Durch die neuen Corona-Regeln bietet die Deutsche Bahn nur noch für 60 Prozent aller Sitzplätze eine Reservierung an. Während der Pandemie wird eine Reservierung dringend empfohlen, verpflichtend ist sie aber nicht. Der Verband „Pro Bahn“ hatte sich erst am 25. November gegen eine solche Reservierungspflicht ausgesprochen. Grund seien die Pendler, die durch eine solche Pflicht enorme Nachteile hätten.

„Tagespendler wollen sich auf den üblichen Pendlerstrecken auch flexibel sein, und kurzfristig entscheiden, welchen Zug sie nehmen.
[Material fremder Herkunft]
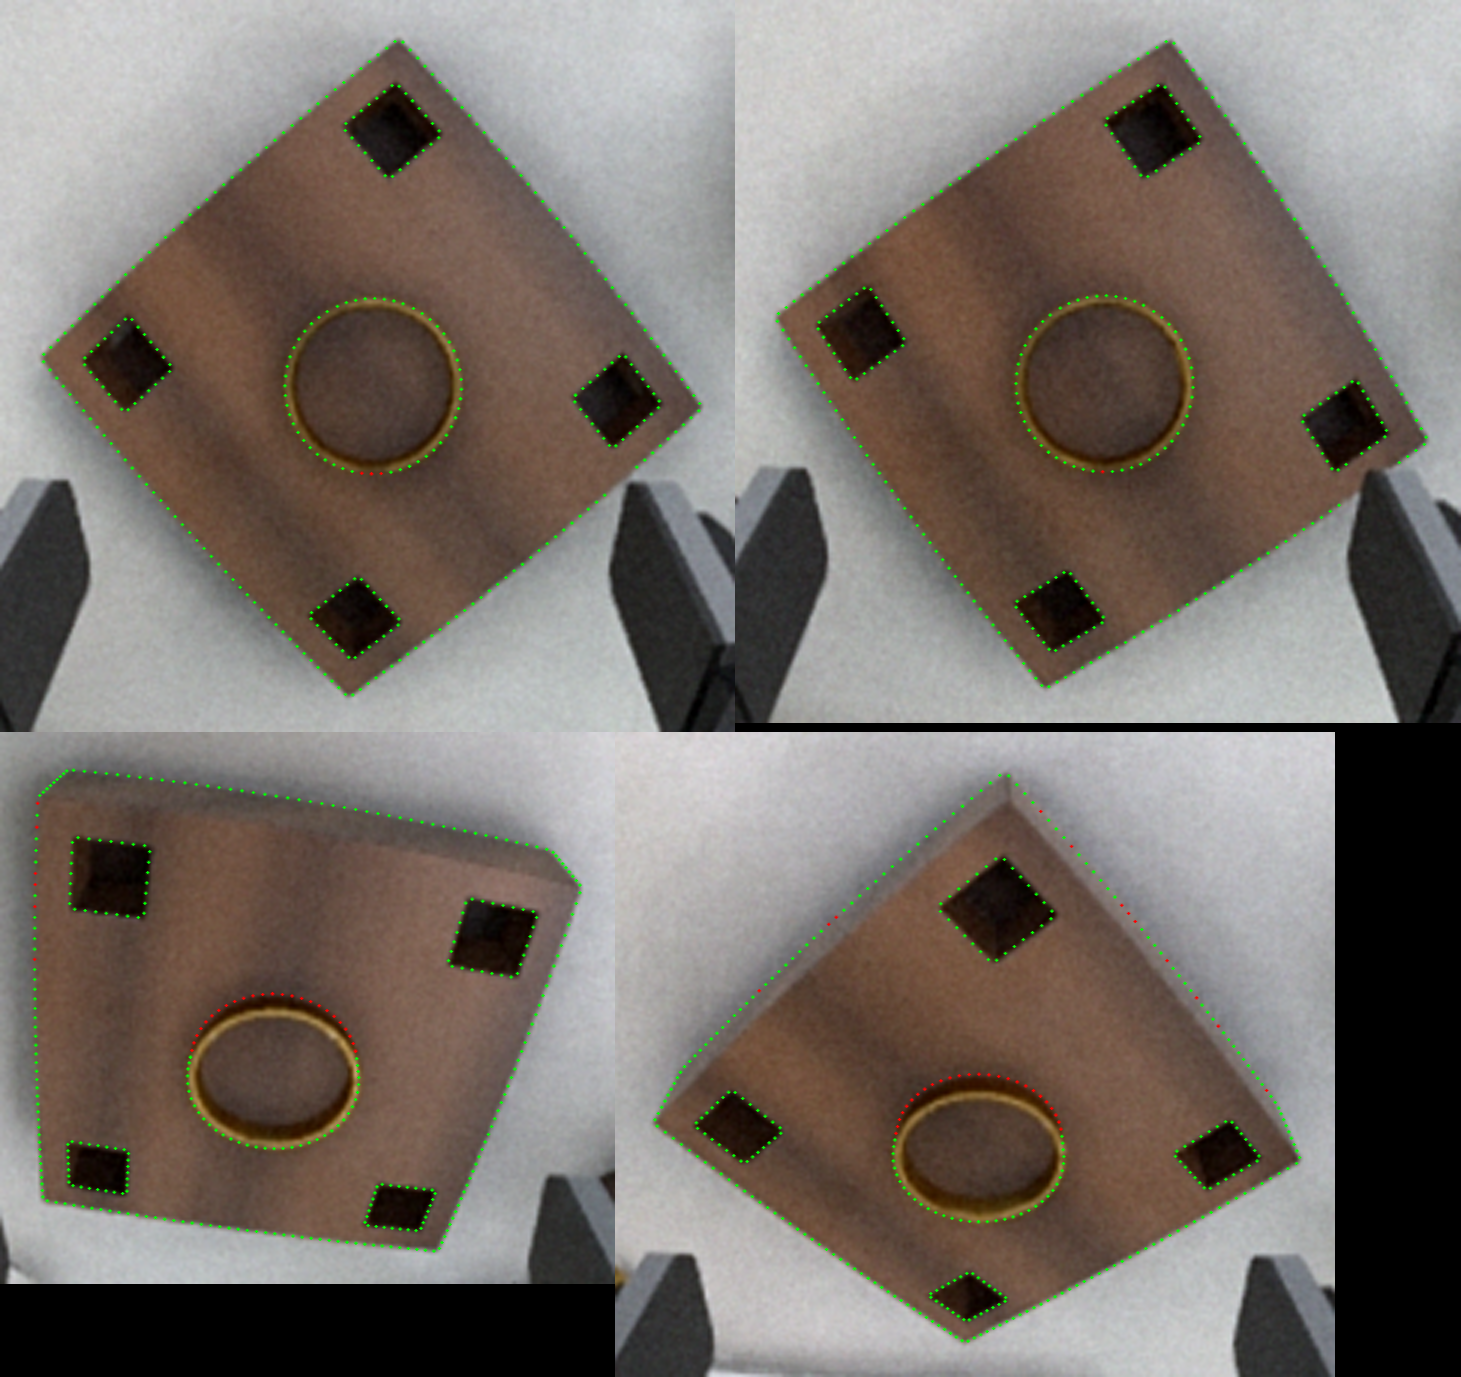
Eine Reservierungspflicht würde zu einem Ausweichen auf Regionalzüge führen, womit sie kontraproduktiv wird, da in diesen das Abstandhalten dann völlig unmöglich würde“, heißt es vonseiten des Verbandes.

Der Verband „Pro Bahn“ fürchtet, dass Pendler mit einer Reservierungspflicht auf die Regionalbahn ausweichen könnten.

Deutsche Bahn: Fahrplanwechsel und steigende Preise kurz vor Weihnachten

Unabhängig von den beschlossenen Corona-Maßnahmen für den Fernverkehr steht bei der Deutschen Bahn am 13. Dezember ein Fahrplanwechsel an. Mit dem sogenannten Winterfahrplan 2020/21 will das Unternehmen ohnehin deutlich mehr Bahnen als zuvor auf die Schienen bringen. Mit mehr Verbindungen, dichteren Zugfolgen und mehr Sitzplätzen.

Insbesondere die beliebten Strecken Hamburg–Berlin, NRW–Berlin und München–Zürich – würden von dem Fahrplanwechsel profitieren. Zwischen Hamburg und Berlin fahren die Züge erstmals im Halbstundentakt.

Und was ist mit den Preisen? Müssen Kunden mit einem Anstieg rechnen? Leider ja - mit dem Fahrplanwechsel in zwei Wochen passt die Deutsche Bahn ihre Fahrpreise an und erhöht sie um durchschnittlich einen Prozent.